Seguiram-se "Room on the 3rd Floor", "That Girl", "Down Goes Another One", "Star Girl", "P.O.V." e "All About You". Nesta segunda parte da apresentação, a banda dialoga mais entre si. Tom, a pedido dos outros integrantes, rebola no palco, para mostrar que é "shaky-shaky". Dougie bate um papo com seu baixo forçando voz de bebê, como se ele fosse sua namoradinha e precisasse ser mimado. Tom pergunta se todo mundo segue a banda no Twitter (a gente não precisa dizer a resposta, certo?). Danny ataca Tom com uma linguinha digna de Gene Simmons, o "diabo" do Kiss - não, eles não se beijam, mas é por pouco: o "bromance" (corruptela para "brother + romance", adotada para caracterizar afeto entre amigos homens) não vai além de um estalo molhado no pescoço do guitarrista. Em seguida, Danny anuncia "uma canção muito sexy". Um dos meninos solta um senhor arroto. O baterista mostra o que aprendeu em português: "Soltar pum!". Pequenas cenas que fazem cada ala do Unidos do McFly se sentir trocando uma ideia com os britânicos, de repente não mais os inatingíveis astros internacionais.

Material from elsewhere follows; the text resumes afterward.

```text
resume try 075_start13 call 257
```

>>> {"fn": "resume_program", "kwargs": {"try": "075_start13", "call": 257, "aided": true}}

Antes do bis, anuncia-se, com falso fatalismo, a última música: a faixa "The Last Song", que posiciona a banda entre os Jonas e o Blink 182 (a gangorra, claro, pende mais para os primeiros). Eles voltam, ainda, para tocar "Lies" e "5 Colours in Her Hair", com Dougie ricocheteando pelo palco mais do que nunca, enquanto os guitarristas se contorcem feito pomba gira. Com um "massive thank you", se despedem jogando à plateia pequenos souvenires: toalhas encharcadas de suor e até um chafariz de água, gargarejado e cuspido em direção às primeiras filas. Um brinde!
Numa noite em que bastava estar na casa dos 20 anos para já ser tomado por "tiozinho", o fim da apresentação foi sinal para que as lágrimas começassem a desabar. Os paulistanos ganharam a honra de ouvir que foram "o melhor público que já tivemos no Brasil" . Alguém mais cínico desmereceria o cafuné alegando que "eles dizem isso para todas". Mas, frente ao coquetel molotov de hormônios, cinismo não tinha poder de fogo. Deixa isso para o tal de rock 'n' roll.